Une préface écrite en 1932,introduit ce récit et conceptualise la pensée de Victor Hugo. Ce dernier donne tous les arguments possibles pour expliquer sa position et tenter de convaincre. Les
partisans de la peine de mort en prennent pour leur grade car tout y passe : accidents horribles de guillotine mal aiguisée, repas dominical en toute bonne conscience des gens responsables de ces
meurtres avec préméditation et orchestrés comme un spectacle populaire...
Ensuite vient le journal du condamné à mort. Sont décrites les 6 semaines de torture morale d'un être humain qui connaît la date exacte de son exécution. Victor Hugo sait à merveille bousculer les
consciences !
Le crime du condamné n'est pas cité et passe en arrière-plan par rapport à l'horreur de ce que la société bien pensante lui fait subir.
J'ai retrouvé la même émotion que celle contenue dans le témoignage d'un autre grand Monsieur :
Son talent littéraire n'est certes pas à comparer à la plume de Victor Hugo
mais sa lutte acharnée a permis la réalisation d'un rêve :
Le 9 octobre 1981, la peine de mort est abolie.
Victor Hugo était persuadé que le 19ème siècle verrait cet grand
évènement,
il aura fallu attendre la fin du XXième siècle pour que
la France abandonne enfin la sauvagerie de la guillotine.
Quelques extraits :
"Il est dix heures.
Ô ma pauvre petite fille ! encore six heures, et je serai mort ! Je serai quelque chose d'immonde qui traînera sur la table froide des amphithéâtre ; une tête qu'on moulera d'un côté, un
tronc qu'on disséquera de l'autre; puis de ce qui restera, on en mettra plein une bière, et le tout ira à Clamart.

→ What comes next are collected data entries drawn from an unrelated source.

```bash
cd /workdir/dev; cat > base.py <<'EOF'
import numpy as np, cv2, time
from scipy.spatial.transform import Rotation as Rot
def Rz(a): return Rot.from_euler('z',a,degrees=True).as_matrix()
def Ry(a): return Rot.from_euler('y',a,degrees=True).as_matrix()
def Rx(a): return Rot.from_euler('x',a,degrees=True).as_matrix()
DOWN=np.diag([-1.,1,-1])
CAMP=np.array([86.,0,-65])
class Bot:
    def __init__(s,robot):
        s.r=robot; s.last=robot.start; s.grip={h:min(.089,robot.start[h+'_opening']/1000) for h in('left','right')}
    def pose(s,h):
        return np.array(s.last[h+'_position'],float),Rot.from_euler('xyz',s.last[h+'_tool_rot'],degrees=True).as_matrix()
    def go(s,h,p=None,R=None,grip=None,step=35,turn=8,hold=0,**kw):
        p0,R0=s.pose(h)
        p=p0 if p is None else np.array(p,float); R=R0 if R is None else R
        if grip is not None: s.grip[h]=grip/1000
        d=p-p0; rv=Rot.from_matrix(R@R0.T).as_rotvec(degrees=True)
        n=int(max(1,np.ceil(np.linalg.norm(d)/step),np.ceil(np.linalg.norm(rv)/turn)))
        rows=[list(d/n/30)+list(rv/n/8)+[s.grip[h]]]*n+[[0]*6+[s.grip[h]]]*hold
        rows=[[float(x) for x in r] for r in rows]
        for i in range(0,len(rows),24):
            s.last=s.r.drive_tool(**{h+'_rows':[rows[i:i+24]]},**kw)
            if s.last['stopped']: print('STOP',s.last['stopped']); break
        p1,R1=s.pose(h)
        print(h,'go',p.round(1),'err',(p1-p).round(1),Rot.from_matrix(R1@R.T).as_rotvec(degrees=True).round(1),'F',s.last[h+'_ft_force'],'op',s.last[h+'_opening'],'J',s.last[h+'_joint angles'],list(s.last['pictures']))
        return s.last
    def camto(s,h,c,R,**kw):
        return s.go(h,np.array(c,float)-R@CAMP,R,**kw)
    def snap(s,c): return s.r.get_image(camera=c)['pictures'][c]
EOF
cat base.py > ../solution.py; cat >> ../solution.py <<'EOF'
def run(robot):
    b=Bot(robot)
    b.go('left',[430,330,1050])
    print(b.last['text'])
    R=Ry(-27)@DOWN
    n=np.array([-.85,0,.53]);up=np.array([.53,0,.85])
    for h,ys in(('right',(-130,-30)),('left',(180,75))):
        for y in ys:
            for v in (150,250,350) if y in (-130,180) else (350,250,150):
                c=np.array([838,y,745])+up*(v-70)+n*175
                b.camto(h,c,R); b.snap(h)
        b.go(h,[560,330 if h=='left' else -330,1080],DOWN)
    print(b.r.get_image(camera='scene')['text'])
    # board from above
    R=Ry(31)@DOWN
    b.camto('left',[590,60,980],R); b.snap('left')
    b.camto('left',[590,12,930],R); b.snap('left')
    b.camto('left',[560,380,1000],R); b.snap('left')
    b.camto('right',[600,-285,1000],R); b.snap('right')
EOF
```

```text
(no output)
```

Voilà ce qu'ils vont faire de ton père, ces hommes dont aucun ne me hait, qui tous me plaignent et tous pourraient me sauver. Ils vont me tuer. Comprends-tu cela, Marie ? me tuer de sang-froid, en
cérémonie, pour le bien de la chose ! Ah ! Grand Dieu !
Pauvre petite, ton père, qui t'aimait tant, ton père qui baisait ton petit cou blanc et parfumé, qui passait la main sans cesse dans les boucles de tes cheveux comme sur de la soie, qui prenait ton
joli visage rond dans sa main, qui te faisait sauter sur ses genoux, et le soir joignait tes deux petites mains pour prier Dieu !!
Qui est-ce qui te fera tout cela maintenant ? Qui est-ce qui t'aimera ? Tous les enfants de ton âge auront des pères, excepté toi. Comment te déshabiteras-tu, mon enfant, du jour de l'an, des
étrennes, des beaux joujoux, des bonbons et des baisers ? Comme te déshabitueras-tu, malheureuse orpheline, de boire et de manger ?
Oh ! si ces jurés l'avaient vue, au moins, ma jolie petite Marie, ils auraient compris qu'il ne faut pas tuer le père d'un enfant de trois ans."
"Ils disent que ce n'est rien, qu'on ne souffre pas, que c'est une fin douce, que la mort de cette façon est bien simplifiée.
Eh ! qu'est-ce donc que cette agonie de six semaines et ce râle de tout un jour ? Qu'est-ce que les angoisses de cette journée irréparable, qui s'écoule si lentement et si vite ? Qu'est-ce que
cette échelle de tortures qui aboutit à l'échafaud?
Apparemment ce n'est pas là souffrir.
Ne sont-ce pas les mêmes convulsions, que le sang s'épuise goutte à goutte, ou que l'intelligence s'éteigne pensée à pensée ?
Et puis, on ne souffre pas, en sont-ils sûrs ? Qui le leur a dit ? Conte-t-on que jamais une tête coupée se soit dressée sanglante au bord du panier, et qu'elle ait crié au peuple : Cela ne fait
pas mal !"
Les classiques ne se démodent jamais !
Cette lecture est indispensable
car la peine de mort est encore en vigueur
dans de nombreux pays...
Et aussi parce que certains souhaiteraient un retour à la barbarie
en la rétablissant en France...
Le devoir de mémoire nous évitera peut-être de renouveler les horreurs du passé.